I would estimate that we had climbed about two thousand feet in seven or eight miles when we came to a large log building and the tour leader announced that we had reached our destination. We were still a long way from the top and well below the snow level. When one of the Australians asked if we were going higher, the leader said that was as far as tours were allowed to go. The building was one huge room with rice straw mats on the floors and everyone had to remove their shoes before entering. At least it would be easy to pick my engineer boots out of all those rubber shoes and wooden clogs lined up along the wall. I never was really sure of what was going on because the tour leader would rattle on for ten minutes in Japanese and then give me a thirty-second translation in English. Dinner was sort of a noodle and vegetable soup served to us as we squatted on the floor at tables with very short legs. It was very tasty and each time my bowl was nearly empty, a little lady in a long robe would ladle in more from a big pot she was carrying around.

The tables were carried away after the meal and everyone settled down on the floor for the entertainment or whatever it was. But first, they filed by to drop coins through a slot in the lid of a wooden box. Then a big guy in the fancy robe came out and the show started. There was a lot of chanting, throwing salt and he made a big thing of tapping on the lid of the wooden box with a long stick. All the time some guy was plunking on the single string of a long-neck guitar that looked like it was made from a cigar box. As my dad used to say, "If you can't hold a woman and dance to it, then it ain't music." This sure wasn't music. The whole thing reminded me of a cross between a Japanese opera and an Arkansas Holy Roller church meeting. The Ausies and I got tired of it and went outside to enjoy the view and fresh air. We returned just in time to witness what I suppose was the highlight of the show. The big guy did a final dance around the wooden box, tapped it three times, picked it up and turned it upside down. The lid flopped open but there was nothing in it. Everyone gasped and the show was over.

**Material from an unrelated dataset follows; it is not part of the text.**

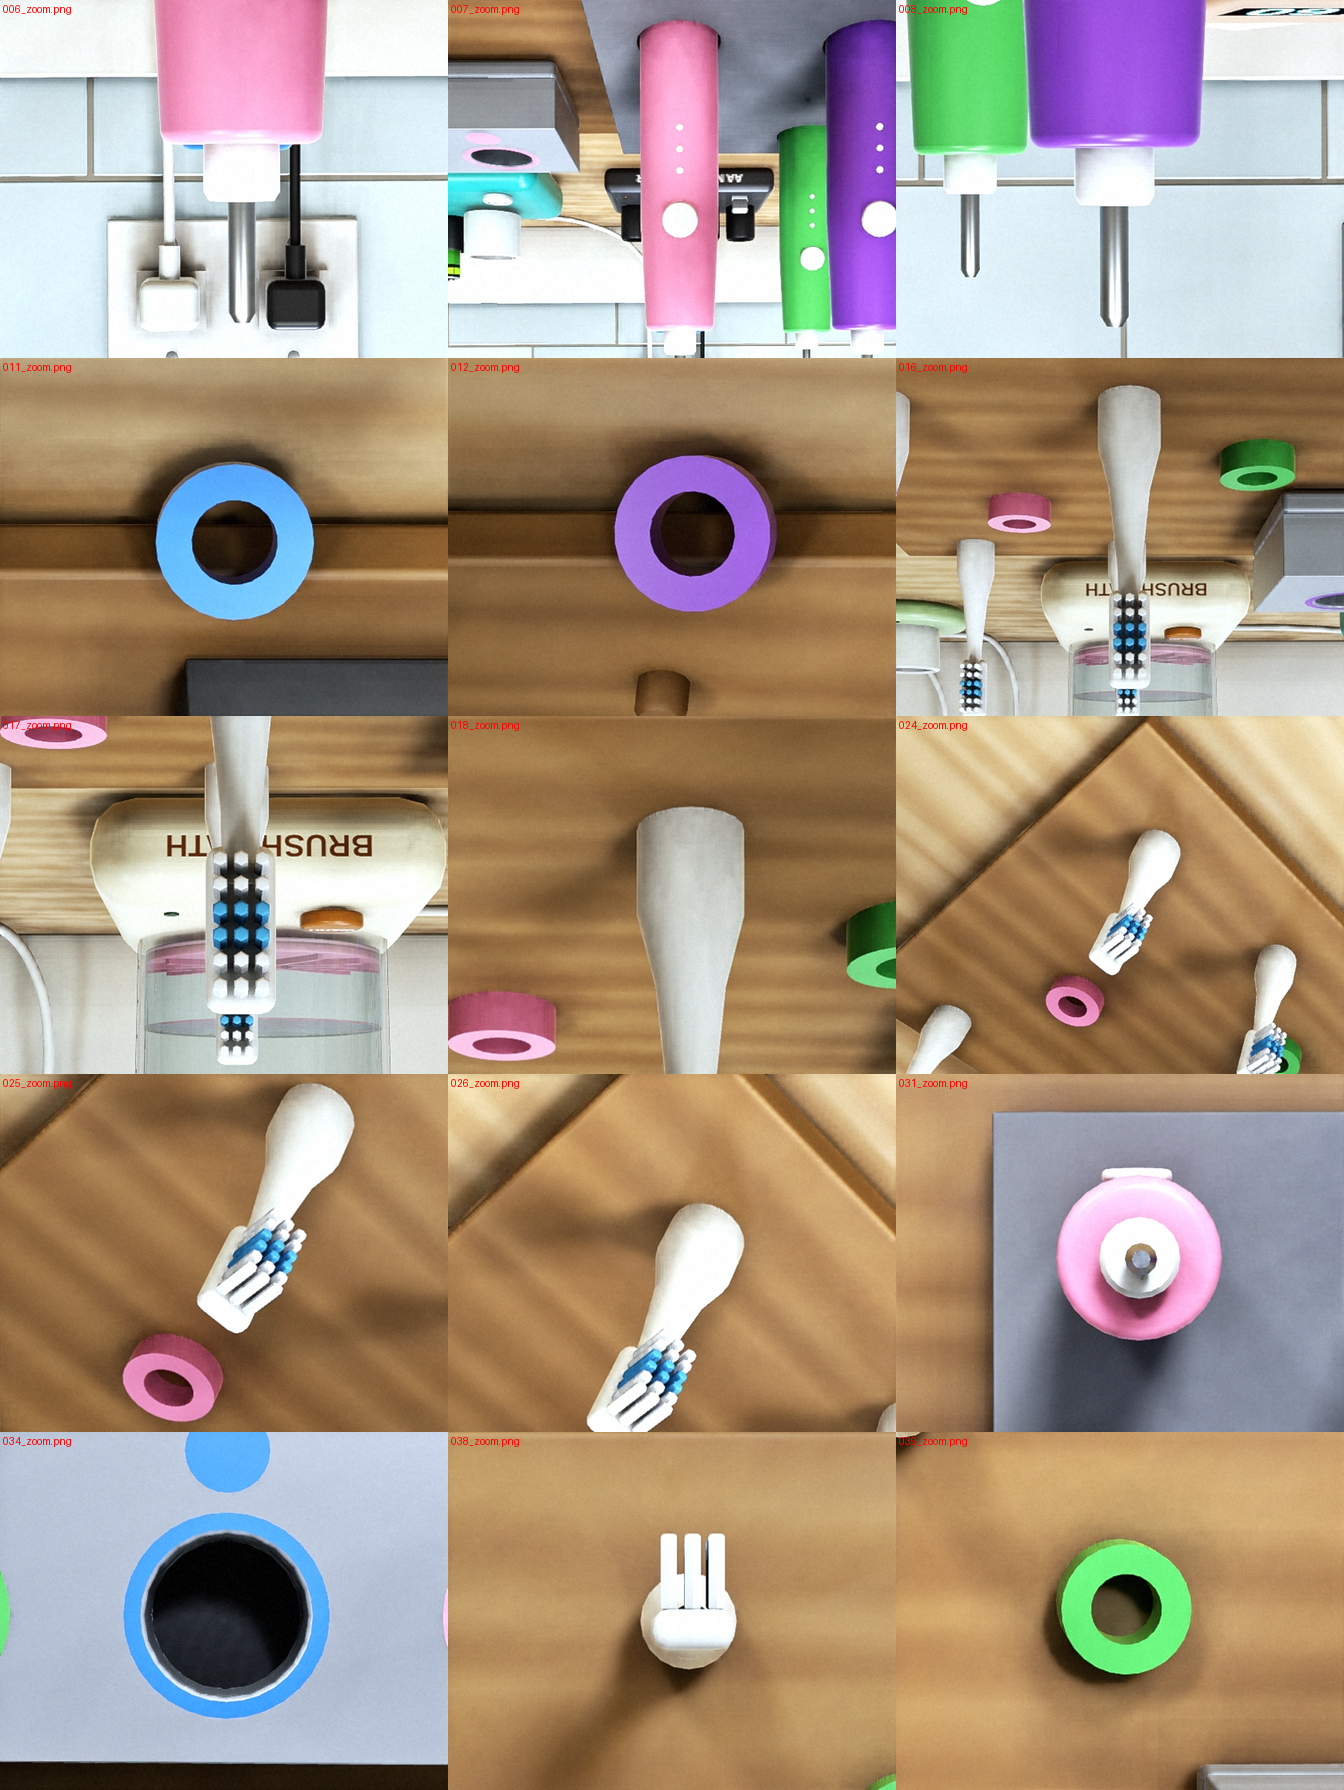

Everyone started getting feather quilts and wooden blocks to use as pillows from boxes along one wall so I figured that it was bedtime. Looked like it was going to be one huge slumber party in which everyone slept on the floor. I got two of the quilts but passed up the wooden block. I put one quilt on the floor to lay on and was going to cover with the other one. A little Japanese woman rushed over and snatched the extra one away, scolding me like a mother hen correcting her chicks. I figured that I must have committed a social blunder equal to pissing in the communal bath. The lights were turned out and I fell asleep to a symphony of bodily noises.

It was barely light enough to see the next morning when I was awaken by a strange reedy sounding whistle, playing the same five notes over and over. People began to stir and I asked a lady who I had found could speak English what was going on. "Noodle man," she said. "Why is he here at five in the morning?" I asked. "That's when people buy noodles." "Why do they buy noodles at five in the morning?" "Because that's when the noodle man comes."

I wasn't about to go through that who's on first thing again so I got up. The lady who snatched my extra quilt was taking the money and handing everyone a bowl. The big guy who did the Houdini thing with the money box the night before filled our bowls with noodles. That certainly wasn't ham, eggs and hashbrowns and I would have killed for a cup of coffee. Oh, well. You take what you can get.

Signs in Japanese pointed the way to the trail down the mountain and we set out without the benefit of prayers, guides or even a tour leader. I suppose they figured they had extracted all the money possible and we could get down on our own. Just before we reached the busses, I could see the other trail through the trees and a new bunch of marks were on their way up the mountain. It occurred to me that the guy at the hotel had failed to give me the full saying, "There is no fool greater than the man who has not climbed Fujiama -- unless it's the one who has climbed it twice."